Optimizing Trial Supplies: Calyx Supply Simulation

Calyx’s Supply Simulation is a clinical trial supply forecasting service that improves trial efficiencies by helping sponsors estimate study supply requirements based on sophisticated simulation modeling methodology.

By testing a design aspect/assumption, as well as various potential recruitment patterns, Calyx’s in-house expert statistical design and trial supply consultants run a simulation to help sponsors make informed decisions about the quantity of medication to produce for use in clinical development.

Some of the most common use cases for the service include, but are not limited to:

• Evaluating the amount of medication required to start and maintain clinical trial enrolment
• Predicting how long an existing amount of study medication will last
• Determining the optimal site and depot buffer stock quantities required to ensure dispensation while reducing the cost and burden of excessive drug wastage

Calyx’s Supply Simulation service enables trial sponsors to run their clinical trial design as a simulation before patients are screened, medication has been ordered, and packaging designs/protocols have been finalized.

But how does it work? We break it down for you here.

Modeling Methodology Summarized

Simulations allow for the comparison of multiple scenarios tailored to the study, from varying supply chain issues to variable patient titration.

Simulation or Forecast?

A forecast is defined as a static prediction or estimate of a future event or trend. A forecasting tool takes data as a point of entry and creates a likely state of the data in the future.

A simulation considers variable factors that could impact the data used as an entry point. In clinical supplies, a simulation considers the likelihood of some events occurring, and how they affect medication consumption.

With Calyx Supply Simulation, averages are obtained on parameters such as overage, number of shipments, and the risk of not being able to supply patients – these estimates are more accurate than forecasting estimates since we consider more factors and real-world variability.

Simulations provide us with ranges (or confidence intervals) that give us a sense of what we can expect to happen in the study with certain degrees of confidence. Therefore, Calyx Supply Simulation can be used to define what the optimal supply strategy should be e.g., how much buffer stock should be held at sites and depots.

Simulations also allow us to investigate several “what if” scenarios – since some parameters will be unknown up-front i.e., educated guesses – which is not possible with static forecasting.

Total Kits Required over Time

Chart 1: By running multiple simulations, an average of the total required kits is obtained, which is more precise than a simple forecasting average

Simulation Run

We refer to a simulation run as a single representation of what might happen in the study, resulting in the estimation of the total kits required over time for study execution.

By running multiple simulations (multiple runs), we can obtain an average for the total kits required, which is more precise than a simple forecasting average (See Chart 1).

Let’s suppose that we decided to base the number of kits required for the study on the simulation average, then:

• If the actual study behaved similarly to any of the lower simulation runs, we would be producing more kits than would be required
• If the actual study behaved similarly to any of the higher simulation runs, we would have insufficient kits produced

It is therefore vital that we not only consider the average but also the information provided across the many simulation runs. This cannot be achieved via a static forecasting approach.

Monte Carlo Simulation Technique

Some of the key elements of a clinical trial are variable, such as subject recruitment. It is important that the modeling approach incorporates variability into the study simulation so a full range of outcomes can be studied. Monte Carlo simulation allows such an approach, sampling values for key variables from underlying specified distributions of some of the input parameters.

Monte Carlo Simulation Applied to Patient Recruitment

While the average study recruitment for a group of sites may be e.g., two patients per site per month, there is a chance that an individual site may recruit zero patients or as many as six or seven patients in any month.

Monte Carlo simulations account for this variability by using a random number generator to determine each site’s recruitment for each month of the simulation. The random number generator is weighted to return numbers in the proportions that underlie the theoretical distribution.
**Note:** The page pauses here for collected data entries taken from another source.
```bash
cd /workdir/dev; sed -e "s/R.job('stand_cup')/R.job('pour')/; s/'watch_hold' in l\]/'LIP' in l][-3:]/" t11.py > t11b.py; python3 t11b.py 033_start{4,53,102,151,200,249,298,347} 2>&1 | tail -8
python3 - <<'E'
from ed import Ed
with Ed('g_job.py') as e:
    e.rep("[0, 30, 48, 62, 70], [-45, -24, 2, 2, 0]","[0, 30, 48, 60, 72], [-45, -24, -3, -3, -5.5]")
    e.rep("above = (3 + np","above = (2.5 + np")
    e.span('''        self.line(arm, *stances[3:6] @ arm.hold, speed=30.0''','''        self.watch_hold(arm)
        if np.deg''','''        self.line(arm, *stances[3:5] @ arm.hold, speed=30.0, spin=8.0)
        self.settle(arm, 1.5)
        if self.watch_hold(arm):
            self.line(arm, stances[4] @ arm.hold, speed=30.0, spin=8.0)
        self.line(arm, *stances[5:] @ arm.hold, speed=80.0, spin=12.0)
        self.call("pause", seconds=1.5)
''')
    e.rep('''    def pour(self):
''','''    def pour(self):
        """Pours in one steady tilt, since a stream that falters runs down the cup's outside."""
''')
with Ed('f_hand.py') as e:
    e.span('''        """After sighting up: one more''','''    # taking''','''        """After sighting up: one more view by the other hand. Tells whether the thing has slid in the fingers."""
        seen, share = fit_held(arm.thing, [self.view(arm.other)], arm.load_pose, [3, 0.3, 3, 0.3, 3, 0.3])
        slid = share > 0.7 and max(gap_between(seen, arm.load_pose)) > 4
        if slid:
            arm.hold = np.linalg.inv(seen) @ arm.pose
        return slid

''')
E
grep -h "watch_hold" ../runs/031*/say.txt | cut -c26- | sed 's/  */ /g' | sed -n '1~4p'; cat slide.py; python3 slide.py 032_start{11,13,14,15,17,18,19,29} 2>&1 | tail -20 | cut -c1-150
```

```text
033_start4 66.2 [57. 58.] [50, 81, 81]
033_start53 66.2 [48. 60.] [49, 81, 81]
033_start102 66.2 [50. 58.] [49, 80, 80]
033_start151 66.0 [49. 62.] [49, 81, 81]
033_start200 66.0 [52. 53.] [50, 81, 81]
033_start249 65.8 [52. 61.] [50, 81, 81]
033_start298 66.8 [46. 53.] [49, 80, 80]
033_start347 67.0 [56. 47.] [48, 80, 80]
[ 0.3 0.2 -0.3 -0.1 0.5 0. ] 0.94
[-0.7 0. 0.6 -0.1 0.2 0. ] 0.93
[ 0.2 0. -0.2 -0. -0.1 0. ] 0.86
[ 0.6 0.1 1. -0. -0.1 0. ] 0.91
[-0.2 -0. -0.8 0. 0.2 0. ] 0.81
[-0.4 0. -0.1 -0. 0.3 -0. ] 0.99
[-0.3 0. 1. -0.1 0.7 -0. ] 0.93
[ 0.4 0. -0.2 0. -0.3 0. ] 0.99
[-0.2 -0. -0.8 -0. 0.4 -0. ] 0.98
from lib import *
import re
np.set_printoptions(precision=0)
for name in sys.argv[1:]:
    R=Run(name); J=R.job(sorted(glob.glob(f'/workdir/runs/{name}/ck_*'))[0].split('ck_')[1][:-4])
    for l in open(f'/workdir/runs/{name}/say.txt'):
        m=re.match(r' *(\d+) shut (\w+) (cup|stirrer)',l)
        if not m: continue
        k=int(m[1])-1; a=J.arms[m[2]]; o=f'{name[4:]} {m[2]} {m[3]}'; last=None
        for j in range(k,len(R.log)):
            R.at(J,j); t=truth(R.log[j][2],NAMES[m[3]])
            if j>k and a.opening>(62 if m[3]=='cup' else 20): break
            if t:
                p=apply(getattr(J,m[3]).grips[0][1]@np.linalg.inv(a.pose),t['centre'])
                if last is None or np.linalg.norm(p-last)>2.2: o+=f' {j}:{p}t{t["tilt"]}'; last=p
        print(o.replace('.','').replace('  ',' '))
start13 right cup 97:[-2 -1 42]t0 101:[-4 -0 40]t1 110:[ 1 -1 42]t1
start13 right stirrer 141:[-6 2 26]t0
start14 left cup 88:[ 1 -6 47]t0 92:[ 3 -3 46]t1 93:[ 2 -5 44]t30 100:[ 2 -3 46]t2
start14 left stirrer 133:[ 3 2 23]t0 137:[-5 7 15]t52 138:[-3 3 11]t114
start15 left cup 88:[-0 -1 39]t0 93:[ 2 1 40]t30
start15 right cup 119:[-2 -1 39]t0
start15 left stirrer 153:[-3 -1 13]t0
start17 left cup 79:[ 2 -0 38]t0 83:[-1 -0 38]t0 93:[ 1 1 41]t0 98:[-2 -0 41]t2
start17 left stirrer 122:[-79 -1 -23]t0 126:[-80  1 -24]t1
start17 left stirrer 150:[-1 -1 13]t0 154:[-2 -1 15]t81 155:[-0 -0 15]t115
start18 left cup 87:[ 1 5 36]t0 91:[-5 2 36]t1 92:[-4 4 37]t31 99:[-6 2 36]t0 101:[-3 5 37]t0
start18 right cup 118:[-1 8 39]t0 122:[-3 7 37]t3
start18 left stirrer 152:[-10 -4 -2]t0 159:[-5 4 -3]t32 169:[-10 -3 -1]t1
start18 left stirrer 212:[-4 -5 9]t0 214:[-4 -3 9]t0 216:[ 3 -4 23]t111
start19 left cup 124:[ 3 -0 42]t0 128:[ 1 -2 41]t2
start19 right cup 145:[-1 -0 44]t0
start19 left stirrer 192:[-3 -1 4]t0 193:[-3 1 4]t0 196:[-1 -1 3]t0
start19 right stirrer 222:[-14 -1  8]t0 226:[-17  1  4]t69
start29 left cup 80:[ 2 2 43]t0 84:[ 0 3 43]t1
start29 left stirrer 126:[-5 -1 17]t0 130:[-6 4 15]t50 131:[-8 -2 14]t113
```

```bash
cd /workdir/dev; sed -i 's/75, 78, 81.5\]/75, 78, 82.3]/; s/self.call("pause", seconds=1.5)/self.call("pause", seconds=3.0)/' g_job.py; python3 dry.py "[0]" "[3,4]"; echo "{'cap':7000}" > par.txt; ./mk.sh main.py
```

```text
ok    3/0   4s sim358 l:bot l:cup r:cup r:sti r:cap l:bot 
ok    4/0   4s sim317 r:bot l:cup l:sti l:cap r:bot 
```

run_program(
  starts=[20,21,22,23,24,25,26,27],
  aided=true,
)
This process is like rolling a die to mimic real-world variability.

Benefits of a Service

The Calyx Statistics and Product Support Services team (SPSS) provides advice and consultancy on randomization and medication management as a standard for all the studies supported by Calyx IRT. Why not utilize that experience to help set up and refine your simulation to meet the requirements for your specific trial?

For example, from their experience of setting lookahead windows, trigger and resupply levels, and other IRT supply chain settings, the SPSS team can minimize kit wastage in a simulation to the point where the chances of a failed visit are at an acceptable level. The acceptable level is discussed with the sponsor and is study-specific. The further amount of medication needed to remove all failed visits can also be shown to ensure an appropriate level of overage is chosen. 

Conclusion

Don’t fret over the difficult task of estimating how much drug to manufacture and package for your trial, and when. Leverage the expertise of Calyx’s in-house expert statistical design and trial supplies consultants to help you optimize protocol design to balance the cost of shipments and reduce waste, and assess the impact of protocol amendments, by comparing ‘what if’ scenarios via the Calyx Supply Simulation service.